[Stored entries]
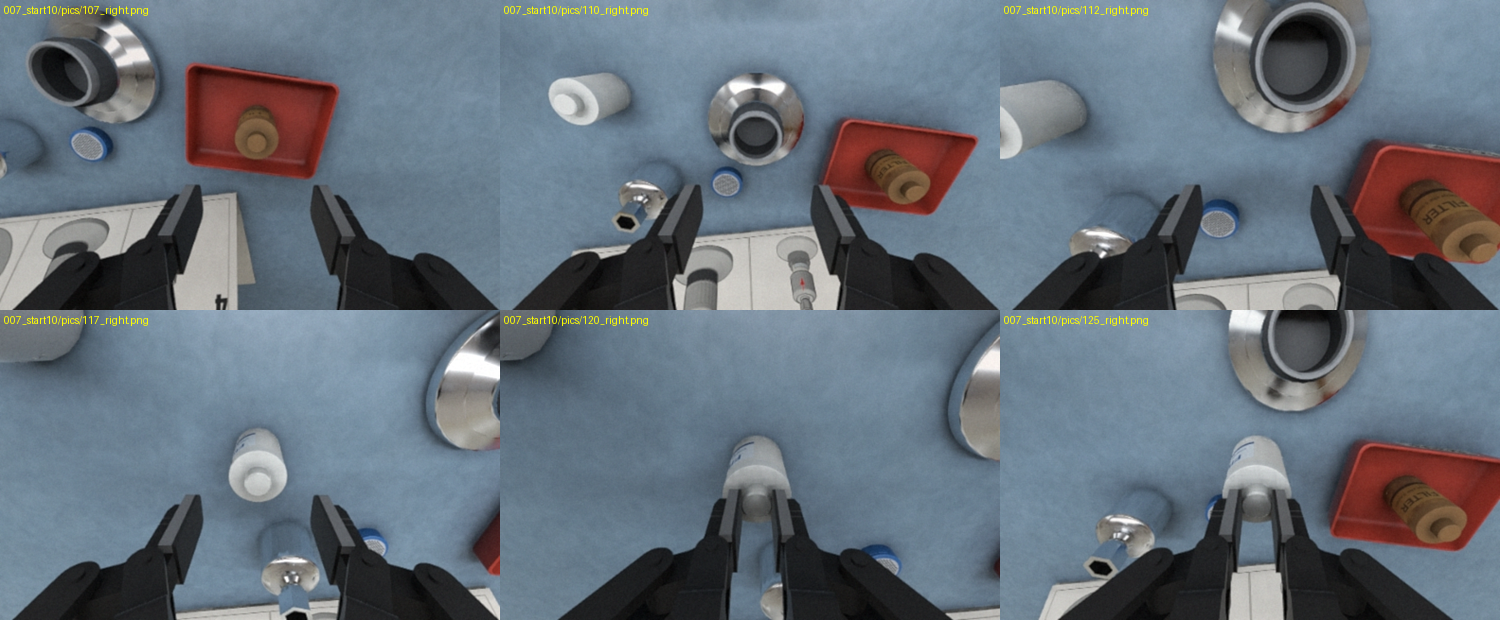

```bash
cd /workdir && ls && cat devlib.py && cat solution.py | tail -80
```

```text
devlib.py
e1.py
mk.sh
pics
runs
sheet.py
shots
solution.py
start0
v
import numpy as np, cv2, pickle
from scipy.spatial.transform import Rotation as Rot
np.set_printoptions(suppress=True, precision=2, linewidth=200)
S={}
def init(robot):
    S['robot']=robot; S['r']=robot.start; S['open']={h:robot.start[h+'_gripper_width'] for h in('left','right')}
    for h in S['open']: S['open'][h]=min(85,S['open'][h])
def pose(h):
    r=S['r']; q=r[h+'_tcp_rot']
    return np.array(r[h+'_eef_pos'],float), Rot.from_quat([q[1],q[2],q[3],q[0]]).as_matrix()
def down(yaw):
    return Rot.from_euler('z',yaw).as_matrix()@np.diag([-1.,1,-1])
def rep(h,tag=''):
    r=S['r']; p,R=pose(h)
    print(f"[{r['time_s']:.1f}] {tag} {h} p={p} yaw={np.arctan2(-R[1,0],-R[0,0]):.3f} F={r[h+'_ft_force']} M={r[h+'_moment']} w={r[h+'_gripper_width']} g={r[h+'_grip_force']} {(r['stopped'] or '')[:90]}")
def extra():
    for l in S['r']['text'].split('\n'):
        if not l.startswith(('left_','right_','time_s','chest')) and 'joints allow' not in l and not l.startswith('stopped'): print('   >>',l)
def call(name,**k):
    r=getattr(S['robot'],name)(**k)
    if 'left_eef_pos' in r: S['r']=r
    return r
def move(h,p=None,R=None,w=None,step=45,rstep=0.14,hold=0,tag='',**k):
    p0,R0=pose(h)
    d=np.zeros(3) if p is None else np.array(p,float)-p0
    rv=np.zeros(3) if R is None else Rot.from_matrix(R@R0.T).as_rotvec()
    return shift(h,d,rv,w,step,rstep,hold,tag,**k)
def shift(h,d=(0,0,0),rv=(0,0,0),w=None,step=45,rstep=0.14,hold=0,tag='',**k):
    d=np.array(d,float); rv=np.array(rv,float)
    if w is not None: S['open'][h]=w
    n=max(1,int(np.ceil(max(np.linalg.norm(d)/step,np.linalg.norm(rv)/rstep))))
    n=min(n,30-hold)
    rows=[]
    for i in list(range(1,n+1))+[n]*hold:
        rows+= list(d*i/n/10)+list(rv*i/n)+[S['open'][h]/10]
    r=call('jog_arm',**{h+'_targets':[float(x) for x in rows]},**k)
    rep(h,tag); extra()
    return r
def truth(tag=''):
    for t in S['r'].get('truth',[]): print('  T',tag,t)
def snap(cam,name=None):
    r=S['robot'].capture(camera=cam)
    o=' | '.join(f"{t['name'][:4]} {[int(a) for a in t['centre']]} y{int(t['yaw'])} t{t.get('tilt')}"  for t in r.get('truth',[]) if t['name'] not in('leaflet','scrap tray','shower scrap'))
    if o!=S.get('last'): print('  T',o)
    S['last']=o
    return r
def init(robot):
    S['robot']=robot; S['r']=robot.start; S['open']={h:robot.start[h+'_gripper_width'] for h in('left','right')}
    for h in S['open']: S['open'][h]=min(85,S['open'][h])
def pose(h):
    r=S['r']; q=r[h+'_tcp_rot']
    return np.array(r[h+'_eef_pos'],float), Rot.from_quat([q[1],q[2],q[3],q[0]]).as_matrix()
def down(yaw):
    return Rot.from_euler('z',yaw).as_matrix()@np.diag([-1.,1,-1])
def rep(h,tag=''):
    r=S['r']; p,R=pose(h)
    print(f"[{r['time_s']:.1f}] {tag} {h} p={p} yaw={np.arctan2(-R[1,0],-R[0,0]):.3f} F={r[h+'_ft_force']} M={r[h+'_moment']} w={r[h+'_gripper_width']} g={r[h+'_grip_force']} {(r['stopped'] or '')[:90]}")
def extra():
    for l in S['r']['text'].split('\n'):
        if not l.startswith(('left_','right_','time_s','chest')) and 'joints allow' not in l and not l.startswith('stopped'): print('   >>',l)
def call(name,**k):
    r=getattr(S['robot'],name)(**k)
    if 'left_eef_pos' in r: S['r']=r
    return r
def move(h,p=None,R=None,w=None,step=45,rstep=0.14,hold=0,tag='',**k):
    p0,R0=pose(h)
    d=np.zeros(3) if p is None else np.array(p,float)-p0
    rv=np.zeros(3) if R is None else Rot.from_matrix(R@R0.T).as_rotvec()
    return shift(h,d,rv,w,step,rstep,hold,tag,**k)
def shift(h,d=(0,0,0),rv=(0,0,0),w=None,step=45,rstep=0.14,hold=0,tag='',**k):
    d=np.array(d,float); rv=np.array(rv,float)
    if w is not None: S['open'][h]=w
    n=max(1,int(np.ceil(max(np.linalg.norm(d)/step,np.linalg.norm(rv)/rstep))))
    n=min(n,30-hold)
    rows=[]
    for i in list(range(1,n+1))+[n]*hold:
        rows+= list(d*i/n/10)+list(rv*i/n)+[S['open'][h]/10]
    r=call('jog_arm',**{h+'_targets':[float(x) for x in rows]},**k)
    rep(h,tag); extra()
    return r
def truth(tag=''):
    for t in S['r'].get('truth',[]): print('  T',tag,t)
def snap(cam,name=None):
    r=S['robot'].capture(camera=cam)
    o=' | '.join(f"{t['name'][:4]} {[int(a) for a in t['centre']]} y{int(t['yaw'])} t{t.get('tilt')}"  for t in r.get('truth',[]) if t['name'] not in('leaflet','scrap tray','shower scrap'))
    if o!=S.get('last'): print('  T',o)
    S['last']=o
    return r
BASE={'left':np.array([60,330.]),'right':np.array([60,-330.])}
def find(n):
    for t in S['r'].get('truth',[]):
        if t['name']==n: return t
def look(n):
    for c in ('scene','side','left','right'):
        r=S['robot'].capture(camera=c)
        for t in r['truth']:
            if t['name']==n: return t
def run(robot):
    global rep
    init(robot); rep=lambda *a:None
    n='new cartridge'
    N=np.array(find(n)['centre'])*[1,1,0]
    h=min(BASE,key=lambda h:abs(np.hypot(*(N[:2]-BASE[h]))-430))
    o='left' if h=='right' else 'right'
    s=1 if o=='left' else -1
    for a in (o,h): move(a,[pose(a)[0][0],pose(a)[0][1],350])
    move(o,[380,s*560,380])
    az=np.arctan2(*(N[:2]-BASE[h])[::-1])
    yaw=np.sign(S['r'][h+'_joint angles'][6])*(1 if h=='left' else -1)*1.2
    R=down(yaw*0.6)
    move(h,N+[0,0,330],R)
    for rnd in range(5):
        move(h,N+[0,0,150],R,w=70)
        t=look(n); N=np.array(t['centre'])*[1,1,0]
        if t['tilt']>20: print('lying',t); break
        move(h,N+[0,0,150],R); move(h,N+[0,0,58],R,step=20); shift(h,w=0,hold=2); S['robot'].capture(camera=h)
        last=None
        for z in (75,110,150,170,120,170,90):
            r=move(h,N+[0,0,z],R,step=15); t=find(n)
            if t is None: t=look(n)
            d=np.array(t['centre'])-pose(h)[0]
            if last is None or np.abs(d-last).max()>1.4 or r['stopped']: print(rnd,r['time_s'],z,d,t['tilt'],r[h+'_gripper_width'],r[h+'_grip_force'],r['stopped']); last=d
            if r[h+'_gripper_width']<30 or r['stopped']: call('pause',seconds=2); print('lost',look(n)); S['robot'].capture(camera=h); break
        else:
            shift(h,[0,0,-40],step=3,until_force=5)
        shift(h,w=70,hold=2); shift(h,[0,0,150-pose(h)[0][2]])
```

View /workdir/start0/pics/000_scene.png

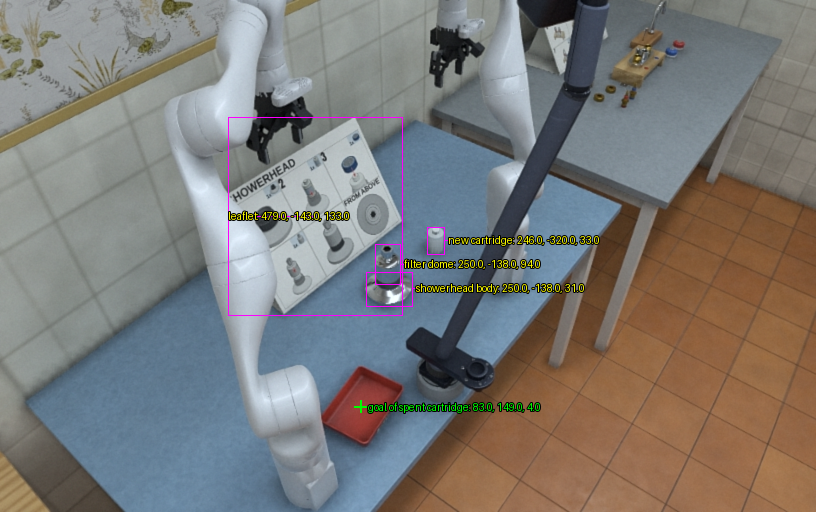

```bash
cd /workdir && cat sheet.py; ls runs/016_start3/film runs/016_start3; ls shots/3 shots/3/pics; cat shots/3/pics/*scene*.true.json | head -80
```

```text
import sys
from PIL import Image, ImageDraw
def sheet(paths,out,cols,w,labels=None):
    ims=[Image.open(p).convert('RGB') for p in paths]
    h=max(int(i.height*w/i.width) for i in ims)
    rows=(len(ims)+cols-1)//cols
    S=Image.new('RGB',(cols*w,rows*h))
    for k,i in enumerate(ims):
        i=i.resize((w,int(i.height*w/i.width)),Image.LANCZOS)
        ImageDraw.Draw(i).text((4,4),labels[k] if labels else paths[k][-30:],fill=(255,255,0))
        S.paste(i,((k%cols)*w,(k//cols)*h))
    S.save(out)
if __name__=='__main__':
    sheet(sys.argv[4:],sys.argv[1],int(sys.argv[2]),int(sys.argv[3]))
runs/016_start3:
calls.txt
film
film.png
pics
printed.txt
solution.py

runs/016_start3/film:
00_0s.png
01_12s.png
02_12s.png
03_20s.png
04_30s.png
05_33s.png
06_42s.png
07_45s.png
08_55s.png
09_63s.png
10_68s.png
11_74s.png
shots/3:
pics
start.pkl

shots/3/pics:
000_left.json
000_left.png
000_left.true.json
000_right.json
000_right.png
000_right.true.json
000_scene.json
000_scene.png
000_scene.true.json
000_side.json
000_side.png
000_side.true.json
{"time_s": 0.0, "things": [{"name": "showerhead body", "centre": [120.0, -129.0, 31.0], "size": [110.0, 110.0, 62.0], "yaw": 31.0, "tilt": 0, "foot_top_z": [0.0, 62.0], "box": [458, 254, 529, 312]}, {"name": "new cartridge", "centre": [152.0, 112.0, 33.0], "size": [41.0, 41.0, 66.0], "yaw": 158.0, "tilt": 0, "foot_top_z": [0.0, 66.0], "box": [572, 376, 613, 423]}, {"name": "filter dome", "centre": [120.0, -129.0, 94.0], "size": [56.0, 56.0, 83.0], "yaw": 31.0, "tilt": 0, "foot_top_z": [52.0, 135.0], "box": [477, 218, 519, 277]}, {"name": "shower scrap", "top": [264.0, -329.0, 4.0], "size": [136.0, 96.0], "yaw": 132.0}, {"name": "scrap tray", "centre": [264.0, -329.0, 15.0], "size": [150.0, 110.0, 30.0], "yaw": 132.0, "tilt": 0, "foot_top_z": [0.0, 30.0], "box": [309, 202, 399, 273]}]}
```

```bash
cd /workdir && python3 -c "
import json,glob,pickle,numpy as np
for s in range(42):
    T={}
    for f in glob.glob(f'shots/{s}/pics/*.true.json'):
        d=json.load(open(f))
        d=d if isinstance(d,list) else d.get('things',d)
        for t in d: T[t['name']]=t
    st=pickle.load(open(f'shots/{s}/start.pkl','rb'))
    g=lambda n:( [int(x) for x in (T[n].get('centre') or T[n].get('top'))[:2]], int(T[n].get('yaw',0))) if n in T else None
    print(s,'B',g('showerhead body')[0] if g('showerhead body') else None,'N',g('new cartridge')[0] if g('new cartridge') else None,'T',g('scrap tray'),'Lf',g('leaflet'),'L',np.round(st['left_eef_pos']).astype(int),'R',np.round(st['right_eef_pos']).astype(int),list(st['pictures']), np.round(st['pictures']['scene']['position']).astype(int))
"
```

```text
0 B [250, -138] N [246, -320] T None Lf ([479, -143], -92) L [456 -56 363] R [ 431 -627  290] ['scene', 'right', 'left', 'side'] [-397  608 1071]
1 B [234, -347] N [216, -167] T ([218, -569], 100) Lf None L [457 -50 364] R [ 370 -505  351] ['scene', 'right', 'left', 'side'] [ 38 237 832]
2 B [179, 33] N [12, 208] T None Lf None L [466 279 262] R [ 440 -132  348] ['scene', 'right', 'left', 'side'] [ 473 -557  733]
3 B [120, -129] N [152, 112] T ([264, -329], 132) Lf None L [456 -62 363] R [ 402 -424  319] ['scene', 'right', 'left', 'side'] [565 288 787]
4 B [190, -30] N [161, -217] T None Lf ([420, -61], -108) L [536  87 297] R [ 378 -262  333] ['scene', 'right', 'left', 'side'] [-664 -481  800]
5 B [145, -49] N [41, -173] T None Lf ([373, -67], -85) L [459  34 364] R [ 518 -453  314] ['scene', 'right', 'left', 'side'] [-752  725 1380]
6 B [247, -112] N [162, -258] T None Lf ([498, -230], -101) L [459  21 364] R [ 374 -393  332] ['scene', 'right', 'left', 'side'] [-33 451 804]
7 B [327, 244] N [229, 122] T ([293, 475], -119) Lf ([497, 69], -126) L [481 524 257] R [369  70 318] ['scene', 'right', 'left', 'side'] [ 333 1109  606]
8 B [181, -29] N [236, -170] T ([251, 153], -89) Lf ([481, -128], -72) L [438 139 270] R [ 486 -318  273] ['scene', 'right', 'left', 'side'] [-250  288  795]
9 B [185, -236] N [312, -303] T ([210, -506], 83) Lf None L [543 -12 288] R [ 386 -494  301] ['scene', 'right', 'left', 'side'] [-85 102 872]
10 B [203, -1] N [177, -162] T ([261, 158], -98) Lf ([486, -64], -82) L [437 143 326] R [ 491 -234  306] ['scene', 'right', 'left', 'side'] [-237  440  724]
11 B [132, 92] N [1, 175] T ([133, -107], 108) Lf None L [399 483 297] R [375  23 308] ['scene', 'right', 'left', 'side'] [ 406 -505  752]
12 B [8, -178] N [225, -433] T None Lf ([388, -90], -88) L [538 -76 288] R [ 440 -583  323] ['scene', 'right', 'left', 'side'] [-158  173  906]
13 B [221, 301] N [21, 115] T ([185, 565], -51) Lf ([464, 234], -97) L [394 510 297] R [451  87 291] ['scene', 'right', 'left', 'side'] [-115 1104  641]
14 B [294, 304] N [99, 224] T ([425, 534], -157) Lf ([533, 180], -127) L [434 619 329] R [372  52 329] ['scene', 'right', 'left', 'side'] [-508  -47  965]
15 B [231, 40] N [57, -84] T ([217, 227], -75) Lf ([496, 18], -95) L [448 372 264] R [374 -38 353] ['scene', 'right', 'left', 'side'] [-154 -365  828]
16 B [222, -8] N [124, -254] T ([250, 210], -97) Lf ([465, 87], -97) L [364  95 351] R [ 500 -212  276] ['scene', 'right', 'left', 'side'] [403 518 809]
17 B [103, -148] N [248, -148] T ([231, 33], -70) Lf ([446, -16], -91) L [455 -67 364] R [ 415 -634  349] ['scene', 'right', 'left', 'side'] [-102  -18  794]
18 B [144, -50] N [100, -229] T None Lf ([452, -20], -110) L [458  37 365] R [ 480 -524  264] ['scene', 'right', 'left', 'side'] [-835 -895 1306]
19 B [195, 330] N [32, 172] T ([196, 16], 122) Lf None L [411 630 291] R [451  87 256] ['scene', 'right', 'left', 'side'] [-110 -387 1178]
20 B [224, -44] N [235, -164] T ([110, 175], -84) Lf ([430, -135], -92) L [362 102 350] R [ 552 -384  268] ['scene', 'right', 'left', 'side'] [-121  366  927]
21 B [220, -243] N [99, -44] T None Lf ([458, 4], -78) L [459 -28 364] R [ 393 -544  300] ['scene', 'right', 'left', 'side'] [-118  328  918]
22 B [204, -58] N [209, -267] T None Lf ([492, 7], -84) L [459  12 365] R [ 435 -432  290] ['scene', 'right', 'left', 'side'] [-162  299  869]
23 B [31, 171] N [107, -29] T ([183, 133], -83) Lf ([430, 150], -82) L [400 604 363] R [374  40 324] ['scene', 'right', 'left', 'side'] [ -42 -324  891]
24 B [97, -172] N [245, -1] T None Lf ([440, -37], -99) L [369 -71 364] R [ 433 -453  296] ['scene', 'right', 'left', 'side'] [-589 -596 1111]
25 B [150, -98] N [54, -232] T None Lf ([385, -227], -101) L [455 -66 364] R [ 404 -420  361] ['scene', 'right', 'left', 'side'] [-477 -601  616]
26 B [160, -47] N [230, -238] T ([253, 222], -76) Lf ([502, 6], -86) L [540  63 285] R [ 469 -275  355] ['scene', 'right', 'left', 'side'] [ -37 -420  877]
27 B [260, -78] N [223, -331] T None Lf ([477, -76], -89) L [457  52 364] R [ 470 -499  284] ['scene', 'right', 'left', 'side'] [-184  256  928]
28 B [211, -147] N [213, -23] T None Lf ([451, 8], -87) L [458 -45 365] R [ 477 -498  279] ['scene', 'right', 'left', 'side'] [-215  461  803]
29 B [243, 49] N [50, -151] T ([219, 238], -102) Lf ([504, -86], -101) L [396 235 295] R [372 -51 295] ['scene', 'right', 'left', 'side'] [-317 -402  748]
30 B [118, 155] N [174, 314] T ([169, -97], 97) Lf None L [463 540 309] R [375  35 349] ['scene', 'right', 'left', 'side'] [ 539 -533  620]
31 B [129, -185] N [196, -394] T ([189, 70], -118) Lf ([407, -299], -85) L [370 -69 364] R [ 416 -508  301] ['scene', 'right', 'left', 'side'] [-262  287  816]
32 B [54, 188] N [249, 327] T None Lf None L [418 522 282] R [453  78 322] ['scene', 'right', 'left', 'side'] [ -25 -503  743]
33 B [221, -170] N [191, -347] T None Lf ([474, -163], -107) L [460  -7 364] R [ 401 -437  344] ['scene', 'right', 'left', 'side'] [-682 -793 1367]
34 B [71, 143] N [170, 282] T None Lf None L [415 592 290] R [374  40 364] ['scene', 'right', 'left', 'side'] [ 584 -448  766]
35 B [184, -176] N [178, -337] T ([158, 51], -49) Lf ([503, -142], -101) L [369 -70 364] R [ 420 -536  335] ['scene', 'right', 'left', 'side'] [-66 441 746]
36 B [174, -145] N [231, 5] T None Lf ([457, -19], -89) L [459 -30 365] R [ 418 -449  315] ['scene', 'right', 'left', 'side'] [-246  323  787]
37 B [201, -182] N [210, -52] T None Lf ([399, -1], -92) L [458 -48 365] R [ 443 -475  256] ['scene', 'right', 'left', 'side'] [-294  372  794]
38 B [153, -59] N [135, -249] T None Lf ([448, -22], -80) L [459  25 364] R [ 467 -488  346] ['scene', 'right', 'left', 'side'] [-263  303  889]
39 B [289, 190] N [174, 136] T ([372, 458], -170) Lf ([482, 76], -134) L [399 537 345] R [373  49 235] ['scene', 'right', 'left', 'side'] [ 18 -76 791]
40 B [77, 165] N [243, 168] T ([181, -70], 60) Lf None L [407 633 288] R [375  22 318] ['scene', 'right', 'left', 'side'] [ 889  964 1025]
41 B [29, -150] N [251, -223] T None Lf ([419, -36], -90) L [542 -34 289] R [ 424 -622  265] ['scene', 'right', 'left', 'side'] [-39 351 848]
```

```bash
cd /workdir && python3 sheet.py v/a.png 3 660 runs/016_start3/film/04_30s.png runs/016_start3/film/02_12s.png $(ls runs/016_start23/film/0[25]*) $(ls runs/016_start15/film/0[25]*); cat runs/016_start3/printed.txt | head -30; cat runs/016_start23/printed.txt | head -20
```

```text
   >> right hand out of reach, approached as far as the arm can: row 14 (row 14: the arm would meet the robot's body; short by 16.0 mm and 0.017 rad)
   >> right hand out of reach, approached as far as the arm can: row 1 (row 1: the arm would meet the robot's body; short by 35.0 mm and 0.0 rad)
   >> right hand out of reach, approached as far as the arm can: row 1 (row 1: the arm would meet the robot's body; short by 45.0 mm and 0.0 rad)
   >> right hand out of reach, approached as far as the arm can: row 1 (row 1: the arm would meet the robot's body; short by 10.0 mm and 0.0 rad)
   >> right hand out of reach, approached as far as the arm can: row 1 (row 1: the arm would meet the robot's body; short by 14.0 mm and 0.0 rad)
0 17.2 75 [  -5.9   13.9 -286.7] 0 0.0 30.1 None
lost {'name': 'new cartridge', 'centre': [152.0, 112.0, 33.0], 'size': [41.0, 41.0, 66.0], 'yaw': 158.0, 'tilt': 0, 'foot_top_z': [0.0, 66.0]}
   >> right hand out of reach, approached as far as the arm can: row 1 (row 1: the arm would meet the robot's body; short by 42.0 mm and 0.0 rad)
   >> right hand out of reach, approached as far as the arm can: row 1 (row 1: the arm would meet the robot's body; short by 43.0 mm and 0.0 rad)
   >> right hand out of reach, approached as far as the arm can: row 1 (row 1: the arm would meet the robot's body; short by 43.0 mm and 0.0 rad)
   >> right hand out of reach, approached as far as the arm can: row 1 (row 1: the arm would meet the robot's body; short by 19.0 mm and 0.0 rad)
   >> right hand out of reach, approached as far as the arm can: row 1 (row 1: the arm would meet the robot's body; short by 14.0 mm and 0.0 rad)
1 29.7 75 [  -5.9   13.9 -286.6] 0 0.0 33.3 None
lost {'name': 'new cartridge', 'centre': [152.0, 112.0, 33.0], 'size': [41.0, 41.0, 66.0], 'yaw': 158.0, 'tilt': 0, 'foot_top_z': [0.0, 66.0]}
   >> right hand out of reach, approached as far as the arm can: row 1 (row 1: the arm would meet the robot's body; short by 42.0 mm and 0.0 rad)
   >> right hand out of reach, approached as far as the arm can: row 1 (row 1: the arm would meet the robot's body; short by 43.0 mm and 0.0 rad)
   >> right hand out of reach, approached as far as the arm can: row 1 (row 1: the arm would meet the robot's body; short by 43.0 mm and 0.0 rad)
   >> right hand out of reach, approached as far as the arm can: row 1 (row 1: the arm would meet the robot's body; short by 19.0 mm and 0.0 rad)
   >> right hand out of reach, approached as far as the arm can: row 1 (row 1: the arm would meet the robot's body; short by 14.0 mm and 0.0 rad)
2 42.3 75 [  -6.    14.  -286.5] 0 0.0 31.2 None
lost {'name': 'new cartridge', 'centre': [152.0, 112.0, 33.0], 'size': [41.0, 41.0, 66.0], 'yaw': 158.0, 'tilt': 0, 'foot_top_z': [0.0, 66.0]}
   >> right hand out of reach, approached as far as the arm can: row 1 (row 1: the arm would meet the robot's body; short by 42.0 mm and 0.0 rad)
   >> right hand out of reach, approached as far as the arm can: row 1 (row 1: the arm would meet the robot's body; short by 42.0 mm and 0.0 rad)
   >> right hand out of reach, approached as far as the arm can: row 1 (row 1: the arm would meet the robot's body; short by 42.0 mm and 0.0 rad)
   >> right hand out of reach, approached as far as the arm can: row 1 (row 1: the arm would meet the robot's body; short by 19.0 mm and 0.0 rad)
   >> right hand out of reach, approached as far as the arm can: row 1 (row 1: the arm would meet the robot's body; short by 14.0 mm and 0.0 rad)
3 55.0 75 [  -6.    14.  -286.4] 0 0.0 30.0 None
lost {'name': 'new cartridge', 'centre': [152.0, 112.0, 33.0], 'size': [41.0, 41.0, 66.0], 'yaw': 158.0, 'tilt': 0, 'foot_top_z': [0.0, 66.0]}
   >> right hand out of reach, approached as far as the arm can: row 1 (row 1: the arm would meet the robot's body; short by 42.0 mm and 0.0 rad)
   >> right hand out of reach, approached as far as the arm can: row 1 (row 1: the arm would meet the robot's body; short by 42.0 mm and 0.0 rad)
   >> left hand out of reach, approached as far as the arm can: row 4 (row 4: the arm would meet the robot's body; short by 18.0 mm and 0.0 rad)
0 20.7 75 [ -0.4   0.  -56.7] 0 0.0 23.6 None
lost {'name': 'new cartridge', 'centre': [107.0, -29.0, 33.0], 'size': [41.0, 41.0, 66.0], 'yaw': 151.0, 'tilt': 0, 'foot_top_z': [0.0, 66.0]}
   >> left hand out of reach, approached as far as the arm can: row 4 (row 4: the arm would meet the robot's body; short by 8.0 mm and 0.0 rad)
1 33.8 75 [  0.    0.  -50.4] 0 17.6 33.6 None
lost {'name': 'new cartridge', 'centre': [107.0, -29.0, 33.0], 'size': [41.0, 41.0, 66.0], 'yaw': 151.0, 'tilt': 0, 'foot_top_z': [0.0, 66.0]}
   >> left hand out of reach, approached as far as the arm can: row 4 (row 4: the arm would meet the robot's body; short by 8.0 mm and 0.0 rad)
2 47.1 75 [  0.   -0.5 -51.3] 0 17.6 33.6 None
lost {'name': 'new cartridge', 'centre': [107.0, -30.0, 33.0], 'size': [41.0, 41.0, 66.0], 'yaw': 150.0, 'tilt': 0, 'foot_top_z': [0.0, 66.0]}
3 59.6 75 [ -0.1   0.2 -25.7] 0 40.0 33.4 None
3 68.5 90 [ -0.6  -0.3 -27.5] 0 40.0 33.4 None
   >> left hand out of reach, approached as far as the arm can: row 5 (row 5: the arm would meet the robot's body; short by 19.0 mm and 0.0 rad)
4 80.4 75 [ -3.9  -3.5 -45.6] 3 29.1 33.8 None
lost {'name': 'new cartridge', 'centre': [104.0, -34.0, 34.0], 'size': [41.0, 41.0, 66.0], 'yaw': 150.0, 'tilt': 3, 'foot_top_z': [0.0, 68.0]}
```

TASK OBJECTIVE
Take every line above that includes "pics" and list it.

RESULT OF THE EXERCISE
pics
View /workdir/start0/pics/000_scene.png
cd /workdir && cat sheet.py; ls runs/016_start3/film runs/016_start3; ls shots/3 shots/3/pics; cat shots/3/pics/*scene*.true.json | head -80
pics
pics
shots/3/pics:
    for f in glob.glob(f'shots/{s}/pics/*.true.json'):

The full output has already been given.